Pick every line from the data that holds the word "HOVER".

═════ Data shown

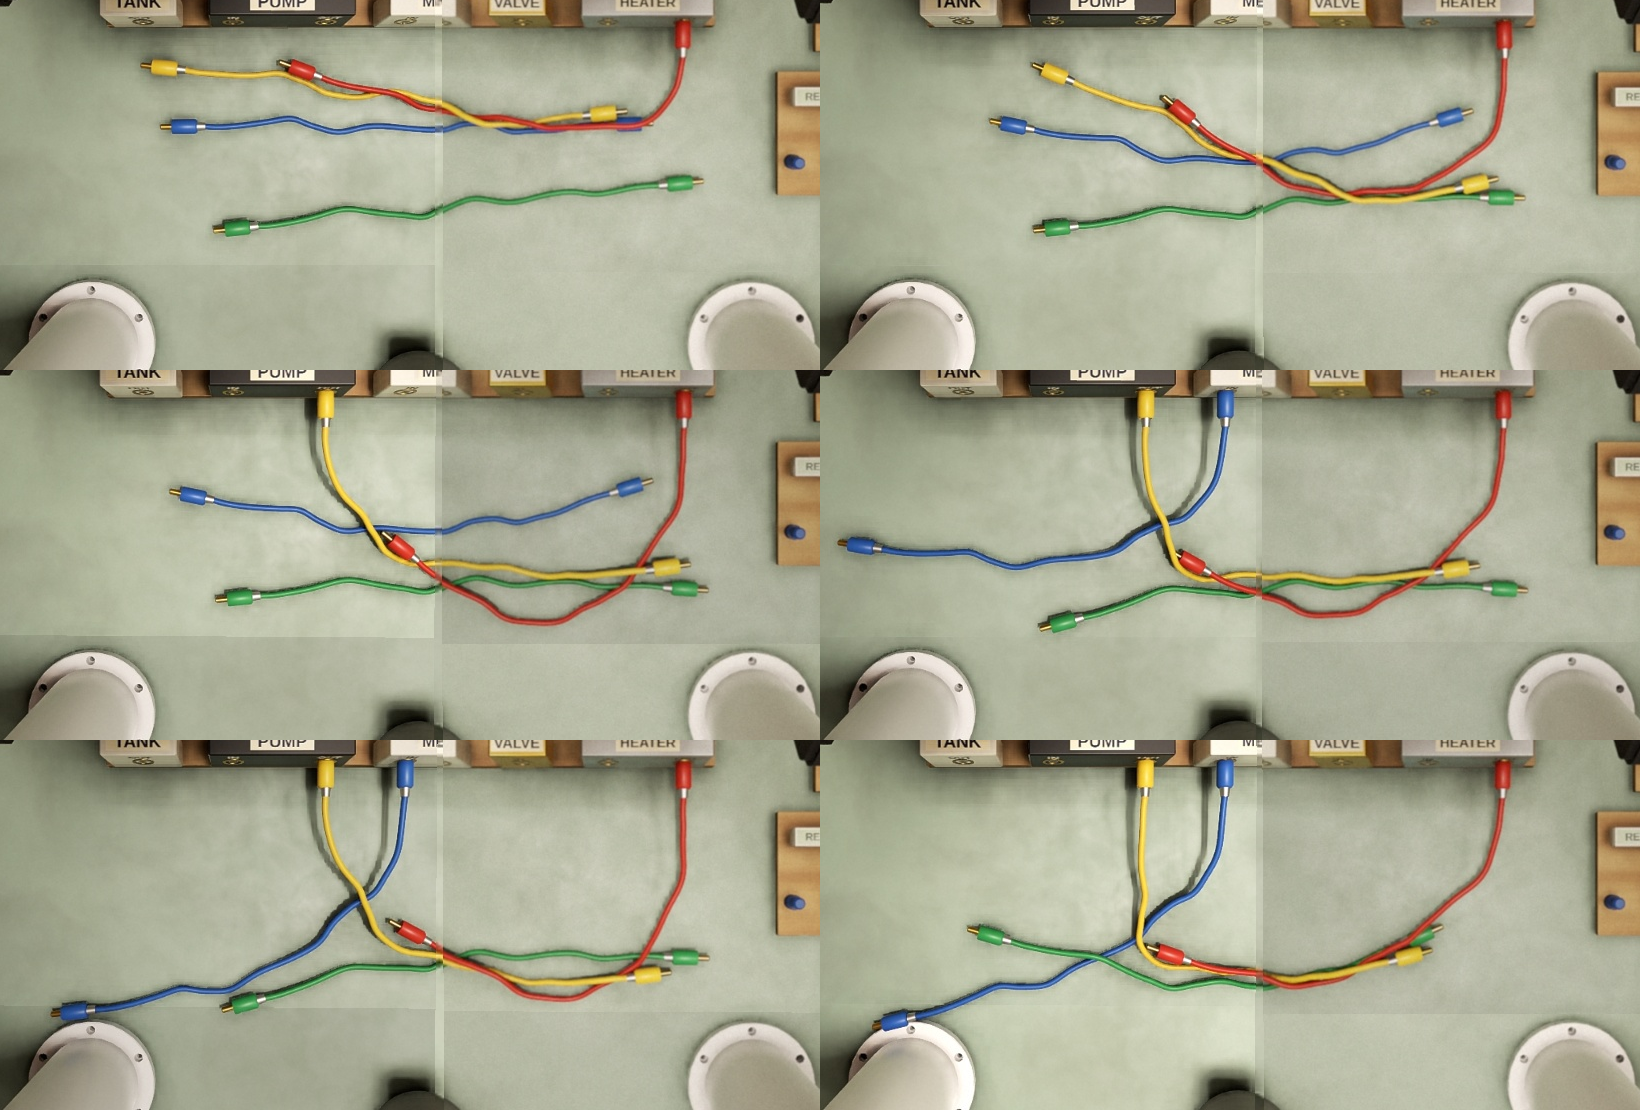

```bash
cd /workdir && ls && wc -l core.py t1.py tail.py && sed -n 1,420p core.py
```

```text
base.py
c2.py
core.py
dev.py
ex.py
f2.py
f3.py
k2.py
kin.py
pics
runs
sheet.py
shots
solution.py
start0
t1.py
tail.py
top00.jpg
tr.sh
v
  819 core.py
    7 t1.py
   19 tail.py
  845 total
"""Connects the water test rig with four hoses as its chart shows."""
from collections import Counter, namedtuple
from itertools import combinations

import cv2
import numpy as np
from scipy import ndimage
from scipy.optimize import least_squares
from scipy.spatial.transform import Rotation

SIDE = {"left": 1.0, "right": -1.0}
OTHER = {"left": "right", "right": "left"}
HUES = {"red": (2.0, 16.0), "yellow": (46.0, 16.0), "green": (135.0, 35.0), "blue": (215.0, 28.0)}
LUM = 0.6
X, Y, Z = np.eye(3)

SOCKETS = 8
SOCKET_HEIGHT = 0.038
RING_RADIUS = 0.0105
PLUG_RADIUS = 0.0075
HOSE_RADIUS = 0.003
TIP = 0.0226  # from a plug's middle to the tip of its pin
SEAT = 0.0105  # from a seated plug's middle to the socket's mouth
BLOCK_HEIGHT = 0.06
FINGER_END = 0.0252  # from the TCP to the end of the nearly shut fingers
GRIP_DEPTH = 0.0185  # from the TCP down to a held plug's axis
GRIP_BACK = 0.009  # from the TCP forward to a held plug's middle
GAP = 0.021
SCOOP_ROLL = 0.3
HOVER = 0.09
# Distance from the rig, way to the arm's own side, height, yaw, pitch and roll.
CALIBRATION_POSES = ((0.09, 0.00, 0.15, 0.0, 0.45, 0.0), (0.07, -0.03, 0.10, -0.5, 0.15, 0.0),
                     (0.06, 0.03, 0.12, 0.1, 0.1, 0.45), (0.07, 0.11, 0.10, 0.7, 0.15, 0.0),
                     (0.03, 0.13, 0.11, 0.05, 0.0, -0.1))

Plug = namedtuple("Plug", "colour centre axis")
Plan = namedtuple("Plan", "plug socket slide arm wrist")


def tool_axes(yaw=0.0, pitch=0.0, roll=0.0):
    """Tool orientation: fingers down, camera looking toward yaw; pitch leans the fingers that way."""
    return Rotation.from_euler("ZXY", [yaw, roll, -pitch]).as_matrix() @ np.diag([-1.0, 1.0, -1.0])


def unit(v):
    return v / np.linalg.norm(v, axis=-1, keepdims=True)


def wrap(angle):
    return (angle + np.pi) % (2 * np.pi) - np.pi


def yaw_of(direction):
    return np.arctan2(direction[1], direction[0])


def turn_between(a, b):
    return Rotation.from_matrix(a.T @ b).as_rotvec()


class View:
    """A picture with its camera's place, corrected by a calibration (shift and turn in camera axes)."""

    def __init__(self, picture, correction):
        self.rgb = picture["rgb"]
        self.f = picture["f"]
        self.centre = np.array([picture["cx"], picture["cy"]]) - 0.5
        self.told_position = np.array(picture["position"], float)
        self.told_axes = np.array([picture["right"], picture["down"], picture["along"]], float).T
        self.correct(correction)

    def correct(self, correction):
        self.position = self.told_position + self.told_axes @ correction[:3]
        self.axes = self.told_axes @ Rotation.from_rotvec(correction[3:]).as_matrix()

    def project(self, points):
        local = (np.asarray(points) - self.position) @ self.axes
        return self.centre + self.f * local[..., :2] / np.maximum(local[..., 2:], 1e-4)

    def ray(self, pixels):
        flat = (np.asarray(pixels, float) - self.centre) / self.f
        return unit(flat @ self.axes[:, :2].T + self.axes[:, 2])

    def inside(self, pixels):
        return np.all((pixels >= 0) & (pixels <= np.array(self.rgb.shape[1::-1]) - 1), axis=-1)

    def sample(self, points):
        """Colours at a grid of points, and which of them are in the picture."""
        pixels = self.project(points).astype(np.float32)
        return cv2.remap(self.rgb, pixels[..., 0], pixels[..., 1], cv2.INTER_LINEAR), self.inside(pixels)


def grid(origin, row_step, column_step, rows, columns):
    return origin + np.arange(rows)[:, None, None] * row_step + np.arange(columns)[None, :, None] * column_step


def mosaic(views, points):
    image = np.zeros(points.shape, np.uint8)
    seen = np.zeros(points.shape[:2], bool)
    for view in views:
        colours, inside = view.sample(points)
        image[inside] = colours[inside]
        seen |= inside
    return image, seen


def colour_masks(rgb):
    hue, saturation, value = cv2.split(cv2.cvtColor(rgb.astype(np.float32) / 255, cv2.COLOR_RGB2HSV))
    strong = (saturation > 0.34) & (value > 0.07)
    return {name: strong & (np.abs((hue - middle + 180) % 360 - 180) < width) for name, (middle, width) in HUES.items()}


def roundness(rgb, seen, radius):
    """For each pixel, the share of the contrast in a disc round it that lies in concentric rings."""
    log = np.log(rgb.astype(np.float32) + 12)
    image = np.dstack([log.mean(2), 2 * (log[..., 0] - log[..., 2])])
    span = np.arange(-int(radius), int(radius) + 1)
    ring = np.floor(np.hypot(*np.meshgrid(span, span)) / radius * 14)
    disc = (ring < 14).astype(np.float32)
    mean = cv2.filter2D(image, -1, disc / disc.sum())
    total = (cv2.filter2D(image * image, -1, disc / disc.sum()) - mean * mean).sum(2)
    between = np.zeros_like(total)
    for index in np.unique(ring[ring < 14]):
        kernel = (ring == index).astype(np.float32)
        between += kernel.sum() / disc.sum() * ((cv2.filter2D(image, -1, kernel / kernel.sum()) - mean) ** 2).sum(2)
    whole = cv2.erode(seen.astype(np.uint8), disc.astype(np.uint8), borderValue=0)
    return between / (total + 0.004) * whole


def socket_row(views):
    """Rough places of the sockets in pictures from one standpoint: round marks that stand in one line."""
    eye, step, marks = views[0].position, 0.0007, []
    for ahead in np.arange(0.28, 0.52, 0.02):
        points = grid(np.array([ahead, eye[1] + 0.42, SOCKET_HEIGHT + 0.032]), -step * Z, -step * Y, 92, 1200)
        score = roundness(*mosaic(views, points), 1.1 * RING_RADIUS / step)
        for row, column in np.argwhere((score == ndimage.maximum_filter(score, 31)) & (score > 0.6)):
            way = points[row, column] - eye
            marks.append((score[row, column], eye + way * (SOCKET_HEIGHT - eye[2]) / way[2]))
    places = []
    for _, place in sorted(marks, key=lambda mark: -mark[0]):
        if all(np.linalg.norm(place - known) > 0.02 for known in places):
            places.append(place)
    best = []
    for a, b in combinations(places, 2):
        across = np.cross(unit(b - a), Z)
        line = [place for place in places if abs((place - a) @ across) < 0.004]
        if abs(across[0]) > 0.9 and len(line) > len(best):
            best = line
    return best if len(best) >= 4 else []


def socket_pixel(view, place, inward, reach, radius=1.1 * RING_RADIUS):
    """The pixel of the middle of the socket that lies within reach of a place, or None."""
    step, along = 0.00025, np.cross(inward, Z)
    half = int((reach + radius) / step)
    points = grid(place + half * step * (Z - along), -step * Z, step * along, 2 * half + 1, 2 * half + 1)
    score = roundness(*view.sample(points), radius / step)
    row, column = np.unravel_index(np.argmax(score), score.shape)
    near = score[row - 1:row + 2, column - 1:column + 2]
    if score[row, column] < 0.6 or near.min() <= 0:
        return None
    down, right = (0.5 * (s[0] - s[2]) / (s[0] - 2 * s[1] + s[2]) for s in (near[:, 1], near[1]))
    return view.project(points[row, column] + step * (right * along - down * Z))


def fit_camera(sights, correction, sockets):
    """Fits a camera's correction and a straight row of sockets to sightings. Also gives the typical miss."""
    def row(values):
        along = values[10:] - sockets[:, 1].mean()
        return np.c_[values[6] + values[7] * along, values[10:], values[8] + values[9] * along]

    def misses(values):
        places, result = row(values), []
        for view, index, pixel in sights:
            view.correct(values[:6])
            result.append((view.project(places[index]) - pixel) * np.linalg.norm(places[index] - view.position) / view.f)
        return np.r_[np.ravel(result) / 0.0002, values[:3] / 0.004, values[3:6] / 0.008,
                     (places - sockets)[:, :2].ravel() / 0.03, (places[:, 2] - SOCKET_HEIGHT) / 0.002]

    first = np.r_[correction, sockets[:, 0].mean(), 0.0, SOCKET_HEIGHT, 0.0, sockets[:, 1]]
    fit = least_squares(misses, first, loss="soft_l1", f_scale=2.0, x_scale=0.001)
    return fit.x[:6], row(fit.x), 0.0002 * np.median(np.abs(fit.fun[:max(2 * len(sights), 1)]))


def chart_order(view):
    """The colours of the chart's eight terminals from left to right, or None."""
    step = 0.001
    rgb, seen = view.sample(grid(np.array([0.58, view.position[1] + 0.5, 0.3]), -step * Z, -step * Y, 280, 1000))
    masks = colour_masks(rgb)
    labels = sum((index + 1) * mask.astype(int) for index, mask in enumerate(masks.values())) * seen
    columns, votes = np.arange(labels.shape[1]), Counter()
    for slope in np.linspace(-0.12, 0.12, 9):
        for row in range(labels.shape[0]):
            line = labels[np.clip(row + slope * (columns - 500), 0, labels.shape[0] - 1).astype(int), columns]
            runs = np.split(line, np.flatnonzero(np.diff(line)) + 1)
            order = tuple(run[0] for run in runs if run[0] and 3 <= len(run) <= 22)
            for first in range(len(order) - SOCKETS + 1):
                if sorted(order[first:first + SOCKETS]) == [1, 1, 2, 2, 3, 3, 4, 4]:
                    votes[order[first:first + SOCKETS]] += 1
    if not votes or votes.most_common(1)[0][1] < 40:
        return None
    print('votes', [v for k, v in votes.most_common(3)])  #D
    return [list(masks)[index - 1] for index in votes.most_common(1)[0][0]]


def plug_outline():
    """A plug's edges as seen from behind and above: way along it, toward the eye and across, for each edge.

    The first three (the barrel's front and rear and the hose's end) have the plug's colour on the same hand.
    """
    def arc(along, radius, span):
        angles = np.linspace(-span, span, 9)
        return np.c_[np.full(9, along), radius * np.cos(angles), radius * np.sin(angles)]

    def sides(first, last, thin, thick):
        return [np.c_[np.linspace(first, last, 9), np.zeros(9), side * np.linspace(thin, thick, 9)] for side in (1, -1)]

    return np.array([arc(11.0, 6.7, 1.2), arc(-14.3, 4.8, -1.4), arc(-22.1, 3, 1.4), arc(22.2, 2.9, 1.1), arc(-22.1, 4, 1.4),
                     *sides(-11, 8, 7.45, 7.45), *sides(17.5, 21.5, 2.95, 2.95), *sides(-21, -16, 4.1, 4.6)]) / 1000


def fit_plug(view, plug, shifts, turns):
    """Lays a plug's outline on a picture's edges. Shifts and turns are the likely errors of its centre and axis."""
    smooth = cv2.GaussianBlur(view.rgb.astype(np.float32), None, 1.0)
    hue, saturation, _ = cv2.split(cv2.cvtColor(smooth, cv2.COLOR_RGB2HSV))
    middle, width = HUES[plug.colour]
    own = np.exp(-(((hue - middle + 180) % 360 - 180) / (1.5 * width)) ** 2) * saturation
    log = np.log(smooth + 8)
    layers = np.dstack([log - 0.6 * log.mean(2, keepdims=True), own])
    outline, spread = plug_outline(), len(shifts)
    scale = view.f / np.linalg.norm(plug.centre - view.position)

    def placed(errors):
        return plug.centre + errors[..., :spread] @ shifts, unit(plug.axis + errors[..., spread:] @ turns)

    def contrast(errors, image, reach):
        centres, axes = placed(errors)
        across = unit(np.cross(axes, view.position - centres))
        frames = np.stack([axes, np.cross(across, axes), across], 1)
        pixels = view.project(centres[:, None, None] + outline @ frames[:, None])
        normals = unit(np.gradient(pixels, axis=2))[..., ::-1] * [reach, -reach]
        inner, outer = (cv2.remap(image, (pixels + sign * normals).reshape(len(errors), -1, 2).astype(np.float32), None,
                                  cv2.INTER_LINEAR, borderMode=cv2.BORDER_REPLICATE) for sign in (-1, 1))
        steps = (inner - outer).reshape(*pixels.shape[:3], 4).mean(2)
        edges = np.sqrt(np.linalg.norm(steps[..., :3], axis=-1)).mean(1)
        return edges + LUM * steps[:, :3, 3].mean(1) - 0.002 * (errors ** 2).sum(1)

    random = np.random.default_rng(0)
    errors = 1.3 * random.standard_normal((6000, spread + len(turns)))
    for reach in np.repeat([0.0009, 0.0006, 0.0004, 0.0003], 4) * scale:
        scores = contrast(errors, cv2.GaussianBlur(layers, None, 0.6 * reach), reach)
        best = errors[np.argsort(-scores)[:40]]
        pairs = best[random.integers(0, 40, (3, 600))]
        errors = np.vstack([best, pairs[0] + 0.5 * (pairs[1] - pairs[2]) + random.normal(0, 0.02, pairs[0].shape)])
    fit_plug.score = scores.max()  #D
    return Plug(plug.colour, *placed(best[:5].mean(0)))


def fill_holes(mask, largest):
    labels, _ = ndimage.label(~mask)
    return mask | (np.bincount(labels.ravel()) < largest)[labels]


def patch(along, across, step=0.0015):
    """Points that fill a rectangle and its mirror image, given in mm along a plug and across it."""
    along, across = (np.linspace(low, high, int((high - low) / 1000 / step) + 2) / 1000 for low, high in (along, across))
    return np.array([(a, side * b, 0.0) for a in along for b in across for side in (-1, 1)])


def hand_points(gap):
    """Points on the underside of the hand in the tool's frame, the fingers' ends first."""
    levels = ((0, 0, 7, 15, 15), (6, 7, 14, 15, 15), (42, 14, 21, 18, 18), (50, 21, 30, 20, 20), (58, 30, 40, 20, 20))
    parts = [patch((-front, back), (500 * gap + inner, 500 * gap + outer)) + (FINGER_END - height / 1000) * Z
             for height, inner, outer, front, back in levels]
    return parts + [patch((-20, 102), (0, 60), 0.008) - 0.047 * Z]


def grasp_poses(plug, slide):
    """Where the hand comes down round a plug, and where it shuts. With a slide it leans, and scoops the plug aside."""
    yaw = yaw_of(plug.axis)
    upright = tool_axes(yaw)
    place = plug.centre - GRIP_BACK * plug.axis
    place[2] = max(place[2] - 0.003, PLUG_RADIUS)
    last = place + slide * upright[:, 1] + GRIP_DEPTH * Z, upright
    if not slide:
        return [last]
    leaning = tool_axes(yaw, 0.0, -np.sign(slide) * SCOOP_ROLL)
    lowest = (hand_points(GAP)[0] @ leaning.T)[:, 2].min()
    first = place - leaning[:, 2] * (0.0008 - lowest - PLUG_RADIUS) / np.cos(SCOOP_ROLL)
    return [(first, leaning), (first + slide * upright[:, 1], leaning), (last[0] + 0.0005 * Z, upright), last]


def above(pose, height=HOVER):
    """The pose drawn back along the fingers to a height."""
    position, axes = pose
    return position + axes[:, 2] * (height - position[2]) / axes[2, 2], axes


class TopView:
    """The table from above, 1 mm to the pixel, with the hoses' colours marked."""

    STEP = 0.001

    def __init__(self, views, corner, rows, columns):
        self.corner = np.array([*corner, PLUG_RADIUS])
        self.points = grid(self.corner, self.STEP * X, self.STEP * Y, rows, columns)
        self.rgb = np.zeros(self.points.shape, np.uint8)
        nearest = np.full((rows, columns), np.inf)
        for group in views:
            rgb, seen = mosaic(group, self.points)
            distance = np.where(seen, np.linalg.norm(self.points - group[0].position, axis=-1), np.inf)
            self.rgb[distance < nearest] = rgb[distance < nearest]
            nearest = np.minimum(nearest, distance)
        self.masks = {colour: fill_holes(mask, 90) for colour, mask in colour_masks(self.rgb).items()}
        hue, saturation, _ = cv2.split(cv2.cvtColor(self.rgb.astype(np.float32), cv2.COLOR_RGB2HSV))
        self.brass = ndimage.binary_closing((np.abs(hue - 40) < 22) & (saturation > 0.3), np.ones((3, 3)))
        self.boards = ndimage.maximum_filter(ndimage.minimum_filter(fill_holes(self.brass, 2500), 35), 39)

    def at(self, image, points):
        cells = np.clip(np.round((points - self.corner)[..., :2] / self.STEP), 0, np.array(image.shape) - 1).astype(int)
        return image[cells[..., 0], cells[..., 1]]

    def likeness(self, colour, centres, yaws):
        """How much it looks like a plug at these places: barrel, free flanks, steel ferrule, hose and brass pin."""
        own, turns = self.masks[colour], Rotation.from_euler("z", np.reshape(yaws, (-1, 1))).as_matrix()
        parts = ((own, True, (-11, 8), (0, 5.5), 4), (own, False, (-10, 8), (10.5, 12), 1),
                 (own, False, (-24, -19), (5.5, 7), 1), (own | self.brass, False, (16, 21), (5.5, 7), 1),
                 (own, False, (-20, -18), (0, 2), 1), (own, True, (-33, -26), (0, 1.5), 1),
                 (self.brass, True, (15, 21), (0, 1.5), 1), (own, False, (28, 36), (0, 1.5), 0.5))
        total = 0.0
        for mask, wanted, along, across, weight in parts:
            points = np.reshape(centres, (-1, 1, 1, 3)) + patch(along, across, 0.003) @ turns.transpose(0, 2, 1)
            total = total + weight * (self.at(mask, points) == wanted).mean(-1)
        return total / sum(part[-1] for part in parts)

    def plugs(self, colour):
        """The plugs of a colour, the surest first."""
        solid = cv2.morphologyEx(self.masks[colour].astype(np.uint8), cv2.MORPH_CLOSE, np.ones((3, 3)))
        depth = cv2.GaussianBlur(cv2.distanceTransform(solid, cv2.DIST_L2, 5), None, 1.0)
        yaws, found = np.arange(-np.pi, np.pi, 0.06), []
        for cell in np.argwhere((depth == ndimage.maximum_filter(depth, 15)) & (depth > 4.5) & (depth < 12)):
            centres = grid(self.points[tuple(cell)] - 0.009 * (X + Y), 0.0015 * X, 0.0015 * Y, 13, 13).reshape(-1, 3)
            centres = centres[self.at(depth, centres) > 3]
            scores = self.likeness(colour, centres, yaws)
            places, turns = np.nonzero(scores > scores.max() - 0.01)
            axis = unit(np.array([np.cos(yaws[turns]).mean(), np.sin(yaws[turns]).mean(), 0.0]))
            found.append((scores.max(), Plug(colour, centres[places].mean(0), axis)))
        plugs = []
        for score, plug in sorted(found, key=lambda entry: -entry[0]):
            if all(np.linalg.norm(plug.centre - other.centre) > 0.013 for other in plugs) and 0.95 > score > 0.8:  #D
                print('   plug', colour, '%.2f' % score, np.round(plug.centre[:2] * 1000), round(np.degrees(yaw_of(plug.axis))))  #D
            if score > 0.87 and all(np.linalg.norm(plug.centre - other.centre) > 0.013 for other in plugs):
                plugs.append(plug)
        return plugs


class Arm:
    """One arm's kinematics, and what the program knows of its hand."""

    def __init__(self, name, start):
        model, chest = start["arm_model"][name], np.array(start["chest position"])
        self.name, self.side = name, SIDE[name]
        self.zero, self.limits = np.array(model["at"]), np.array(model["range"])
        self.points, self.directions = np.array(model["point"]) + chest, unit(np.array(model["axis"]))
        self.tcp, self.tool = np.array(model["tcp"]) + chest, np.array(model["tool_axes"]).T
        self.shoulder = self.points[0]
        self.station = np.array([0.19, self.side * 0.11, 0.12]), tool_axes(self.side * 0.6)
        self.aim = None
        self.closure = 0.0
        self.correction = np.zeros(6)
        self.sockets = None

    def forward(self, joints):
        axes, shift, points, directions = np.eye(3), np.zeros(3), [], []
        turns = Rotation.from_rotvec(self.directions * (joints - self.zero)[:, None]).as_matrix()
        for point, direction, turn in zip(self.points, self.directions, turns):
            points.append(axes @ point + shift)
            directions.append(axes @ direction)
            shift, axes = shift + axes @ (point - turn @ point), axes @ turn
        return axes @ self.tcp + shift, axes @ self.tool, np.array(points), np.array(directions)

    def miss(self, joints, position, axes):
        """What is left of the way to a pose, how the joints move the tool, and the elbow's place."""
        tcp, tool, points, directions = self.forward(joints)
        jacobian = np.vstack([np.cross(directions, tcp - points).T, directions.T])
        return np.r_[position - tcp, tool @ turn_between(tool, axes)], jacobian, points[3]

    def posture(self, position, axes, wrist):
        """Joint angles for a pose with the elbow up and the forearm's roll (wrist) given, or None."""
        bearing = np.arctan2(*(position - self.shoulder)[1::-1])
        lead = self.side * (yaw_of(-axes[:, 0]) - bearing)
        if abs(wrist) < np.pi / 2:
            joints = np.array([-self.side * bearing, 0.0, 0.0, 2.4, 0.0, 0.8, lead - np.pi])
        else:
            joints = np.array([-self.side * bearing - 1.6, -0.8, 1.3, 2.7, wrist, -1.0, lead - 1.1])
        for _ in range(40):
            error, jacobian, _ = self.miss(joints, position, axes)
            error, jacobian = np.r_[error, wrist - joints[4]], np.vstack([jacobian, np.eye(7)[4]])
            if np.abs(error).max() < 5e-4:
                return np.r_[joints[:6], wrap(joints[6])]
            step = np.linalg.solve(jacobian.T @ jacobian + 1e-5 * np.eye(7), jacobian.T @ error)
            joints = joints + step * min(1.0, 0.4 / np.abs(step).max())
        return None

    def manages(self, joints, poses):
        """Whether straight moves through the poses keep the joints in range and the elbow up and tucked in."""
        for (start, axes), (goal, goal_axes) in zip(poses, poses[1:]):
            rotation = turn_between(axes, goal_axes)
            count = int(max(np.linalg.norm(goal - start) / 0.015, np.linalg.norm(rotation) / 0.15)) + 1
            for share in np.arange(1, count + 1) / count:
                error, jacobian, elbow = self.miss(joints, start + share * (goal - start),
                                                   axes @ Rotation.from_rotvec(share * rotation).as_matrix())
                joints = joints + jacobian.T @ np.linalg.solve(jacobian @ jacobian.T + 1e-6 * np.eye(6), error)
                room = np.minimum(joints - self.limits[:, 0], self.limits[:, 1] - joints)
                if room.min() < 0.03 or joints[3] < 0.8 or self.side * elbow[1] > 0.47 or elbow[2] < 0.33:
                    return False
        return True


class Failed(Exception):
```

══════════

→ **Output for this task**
HOVER = 0.09
def above(pose, height=HOVER):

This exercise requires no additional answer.